Capture/Recapture
Resources:
        Introduction to the Practice of Statistics:  p. 275-276
        Activity Based Statistics  p. 126-130
        Exploring Surveys and Information from Samples p. 66-669
        Activity: see below
        Worksheet: see below

Example:
Suppose we "banded"  1680 people (designating them as high school students).  Then we release them out into the population to mix.  Later we gathered up a sample of 500 people, of which 22 were high school students.  Could you predict the total population?

Allow students to come up with a solution.

        1680        =     22                or total population = total tagged
population total       500                                                   p hat
 

That is the basis for capture/recapture!  Once you have found a sample proportion, you can create a confidence interval about it.

Activity:
Materials:  2-3 bags of Pepperidge Farm fish, orange colored, 1 bag Pepperidge Farm fish, white colored. There are about
                          300 fish per bag.
                1 large bowl (...the pond)
                Scoop

1. Use a helper from the class to acoop out about 50 fish.  "Band" them by replacing orange fish with white fish and return them to the pond.  This is the "capture" step.

2. Mix well.

3. Recapture the fish by scooping out a sample of about 50 fish.  Count the proportion of the sample that are banded.

4. Repeat the experiment several times to see how the proportion varies.

5.  Use a different method of sampling.  Pull out fish at random until you have reached a set number of banded fish (ex. 15).  Find proportion by dividing 15 by how many had to be taken out before reaching that number.  Which method would a more accurate estimate of the population?  (the second one)
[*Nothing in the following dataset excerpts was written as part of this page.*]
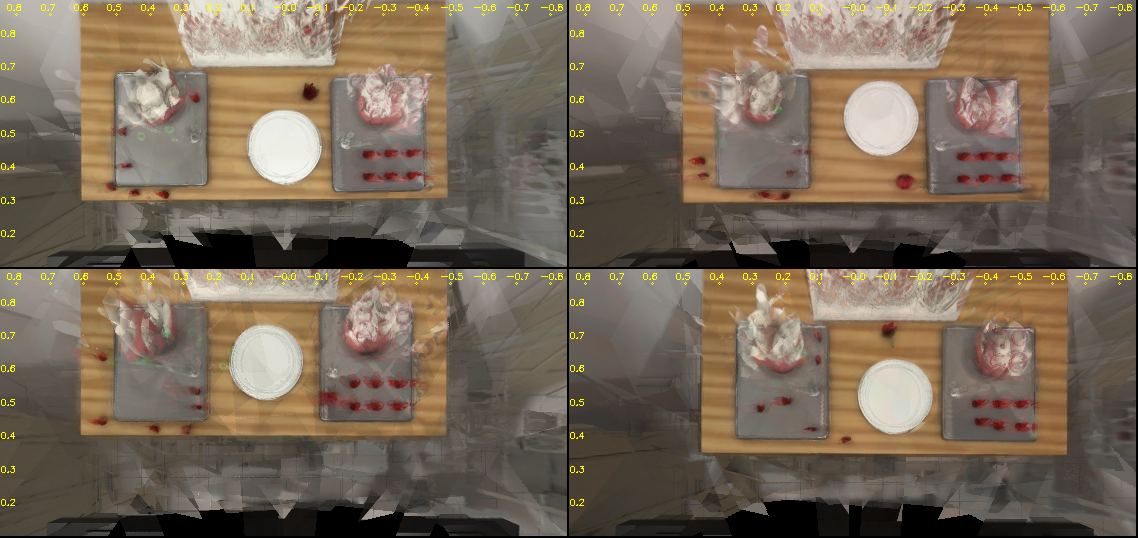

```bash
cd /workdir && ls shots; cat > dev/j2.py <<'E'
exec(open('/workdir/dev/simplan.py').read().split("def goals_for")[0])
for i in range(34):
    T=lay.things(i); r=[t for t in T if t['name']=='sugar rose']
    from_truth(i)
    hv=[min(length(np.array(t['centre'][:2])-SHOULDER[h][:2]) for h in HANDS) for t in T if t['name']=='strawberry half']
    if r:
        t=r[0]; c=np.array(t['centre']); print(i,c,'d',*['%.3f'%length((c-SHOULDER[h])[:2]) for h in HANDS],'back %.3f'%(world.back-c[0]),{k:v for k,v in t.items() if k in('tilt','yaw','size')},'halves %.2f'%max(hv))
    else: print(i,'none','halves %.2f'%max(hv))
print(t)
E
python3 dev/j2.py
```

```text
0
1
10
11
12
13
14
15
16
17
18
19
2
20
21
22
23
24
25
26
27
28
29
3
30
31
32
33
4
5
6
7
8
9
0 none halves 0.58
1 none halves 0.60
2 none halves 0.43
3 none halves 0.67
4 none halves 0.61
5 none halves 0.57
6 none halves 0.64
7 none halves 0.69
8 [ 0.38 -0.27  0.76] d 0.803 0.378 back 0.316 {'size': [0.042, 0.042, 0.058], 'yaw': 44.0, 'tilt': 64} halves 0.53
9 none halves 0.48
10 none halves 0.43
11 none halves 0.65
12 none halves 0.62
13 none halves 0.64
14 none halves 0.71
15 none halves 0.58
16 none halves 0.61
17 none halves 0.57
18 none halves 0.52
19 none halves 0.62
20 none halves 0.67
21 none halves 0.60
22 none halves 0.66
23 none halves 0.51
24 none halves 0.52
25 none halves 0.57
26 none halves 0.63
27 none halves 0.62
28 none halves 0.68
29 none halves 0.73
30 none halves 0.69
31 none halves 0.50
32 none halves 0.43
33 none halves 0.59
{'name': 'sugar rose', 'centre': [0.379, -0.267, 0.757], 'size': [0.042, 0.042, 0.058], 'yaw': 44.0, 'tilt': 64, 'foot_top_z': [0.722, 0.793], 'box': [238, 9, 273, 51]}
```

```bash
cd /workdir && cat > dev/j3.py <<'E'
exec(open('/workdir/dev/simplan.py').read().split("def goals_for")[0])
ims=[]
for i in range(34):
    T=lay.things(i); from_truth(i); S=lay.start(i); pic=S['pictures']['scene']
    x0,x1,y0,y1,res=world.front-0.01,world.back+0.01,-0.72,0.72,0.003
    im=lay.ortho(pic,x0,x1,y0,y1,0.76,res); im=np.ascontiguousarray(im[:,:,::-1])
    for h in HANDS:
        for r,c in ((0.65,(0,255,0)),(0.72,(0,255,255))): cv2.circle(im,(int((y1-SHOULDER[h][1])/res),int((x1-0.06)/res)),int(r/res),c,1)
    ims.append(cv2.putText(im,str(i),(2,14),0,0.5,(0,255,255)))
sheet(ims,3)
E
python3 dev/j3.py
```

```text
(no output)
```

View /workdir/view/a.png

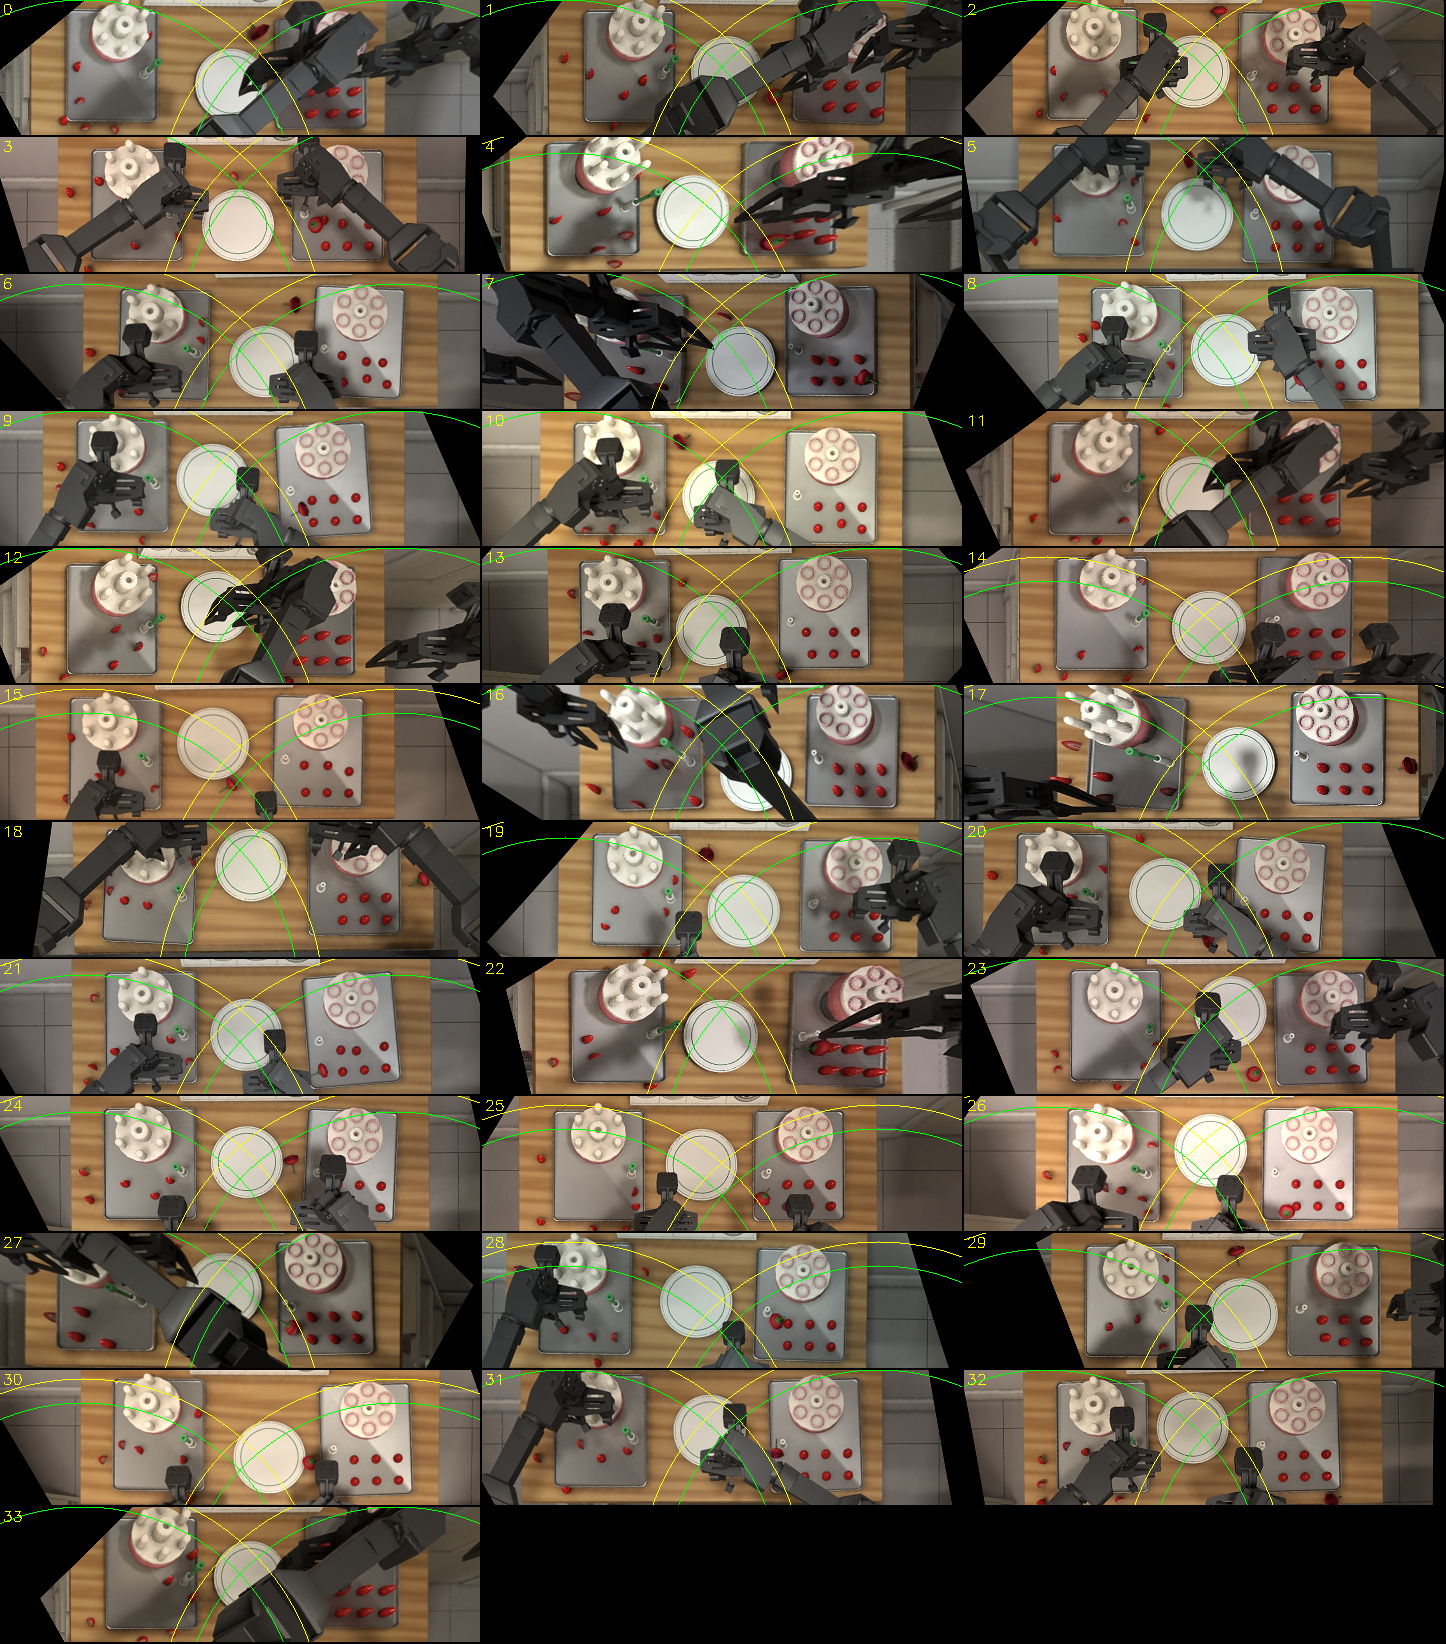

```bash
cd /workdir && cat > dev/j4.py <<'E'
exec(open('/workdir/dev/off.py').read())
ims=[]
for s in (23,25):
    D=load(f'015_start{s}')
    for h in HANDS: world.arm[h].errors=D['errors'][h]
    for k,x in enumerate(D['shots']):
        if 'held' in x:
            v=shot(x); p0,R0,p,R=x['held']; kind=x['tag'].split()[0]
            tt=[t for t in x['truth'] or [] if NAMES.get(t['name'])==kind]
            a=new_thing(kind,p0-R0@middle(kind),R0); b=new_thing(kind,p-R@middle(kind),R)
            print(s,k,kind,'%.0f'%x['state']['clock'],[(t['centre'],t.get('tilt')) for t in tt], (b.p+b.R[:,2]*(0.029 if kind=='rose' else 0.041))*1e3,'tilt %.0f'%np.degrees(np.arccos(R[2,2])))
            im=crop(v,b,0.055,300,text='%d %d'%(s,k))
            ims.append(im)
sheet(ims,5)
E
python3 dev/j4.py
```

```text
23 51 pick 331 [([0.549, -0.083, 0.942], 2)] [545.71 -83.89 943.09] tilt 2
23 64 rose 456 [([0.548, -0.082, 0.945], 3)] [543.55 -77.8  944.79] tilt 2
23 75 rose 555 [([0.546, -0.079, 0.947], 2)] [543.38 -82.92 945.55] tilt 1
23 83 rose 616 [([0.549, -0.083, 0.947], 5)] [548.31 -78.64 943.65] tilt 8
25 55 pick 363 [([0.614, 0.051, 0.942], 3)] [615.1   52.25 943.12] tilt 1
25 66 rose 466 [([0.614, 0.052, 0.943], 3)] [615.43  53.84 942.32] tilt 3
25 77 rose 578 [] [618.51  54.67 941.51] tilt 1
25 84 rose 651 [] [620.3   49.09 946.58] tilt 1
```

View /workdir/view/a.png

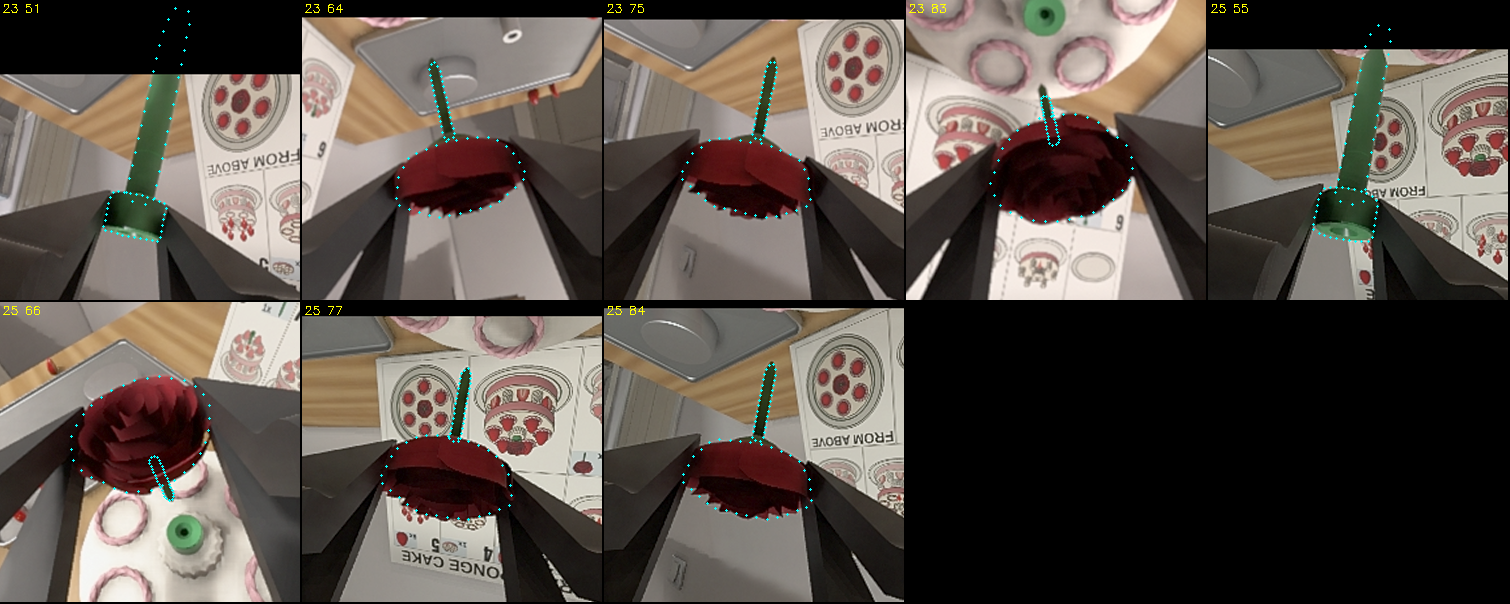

______________________________________________Worksheet______________________________________
 

Name______________________________                                                                                     Class Period______

 Capture/Recapture

1. Suppose that naturalists catch, tag, and release 50 deer in a forest.  After allowing time for the tagged deer to mix with the others, they catch a sample of 100 deer, 10 of which have tags.  What is the estimate for the number of deer in the forest?
 

2.  Suppose that wildlife workers capture 328 penguins on an island, mark them, and allow them to mix with the rest of the population.  Later, they capture 200 penguins, 64 of which are marked.  What is the estimate for the number of penguins on the island?
 
 

3.  Suppose that the high school in a town has 500 students.  A random survey of 200 people in the town finds 40 high school students.  What is the estimate for the number of people in the town?
 
 

4.  Visitors conducted a capture-recapture experiment to determine the number of taxicabs in Edinburgh, Scotland.  On the first day, observers saw 48 taxicabs.  The next day they observed 52 cabs, 10 of which they had seen the previous day.  What is the estimate for the number of taxicabs in Edinburgh?  What are some assumptions being made about the sample?
 
 
 

5.  In a study of raccoons in a certain region of northern Florida, 48 animals were captured using cages baited with fish heads.  The raccoons were marked and released.  In the following week, 71 raccoons were captured, 31 of which had been marked.  What is the estimate for the number of raccoons in this region?
 
 

6.  Sometimes some "trap happy" animals are easier to capture and easier to recapture than others.  Thus an animal captured the first time is also likely to be in the second sample.  What do you think this behavior will do to the estimate of the population size?
 
 

7.  In the capture-recapture method, we assume that the marks will not be removed, wear off, or become invisible in some way before the recapture.  If some animals lose their marks during the study, how will this affect the estimate of the population size?
 
 
 

8.  Suppose the time between the capture and the recapture is too long and some marked animals die.  Suppose also that some new animals are born so that the population size remains constant.  Will the deaths tend to make the estimate of the population size too large or too small?  Explain.
 

9.   To use this capture-recapture method, naturalists and statisticians must be convinced that  three basic assumptions are satisfied reasonably well.  What do you think those assumptions are, based on questions 6, 7, and 8.  (NOTE:  There are more complicated capture-recapture methods available if these assumptions cannot be satisfied.)
     1.

     2.

     3.
 
 

10.  Suppose you capture, tag, and release 100 snakes in a desert.  Then you capture a sample size of 100, 40 of which have tags.
    a.  What is the estimate for the percentage of tagged snakes in the desert?

    b.  What is the 95% confidence interval for the percentage of tagged snakes in the desert?

    c.  What is the 95% confidence interval for the number of snakes in the desert?
 
 

11.  To find out how many largemouth bass are in Dryden Lake in central New York State, a naturalist captured 213 largemouth bass and made a mark on their fins.  The fish were returned to the lake.  About a month later, the naturalist caught 104 bass, and 13 of them had marks.  Find the 95% confidence interval for the number of largemouth bass in the lake.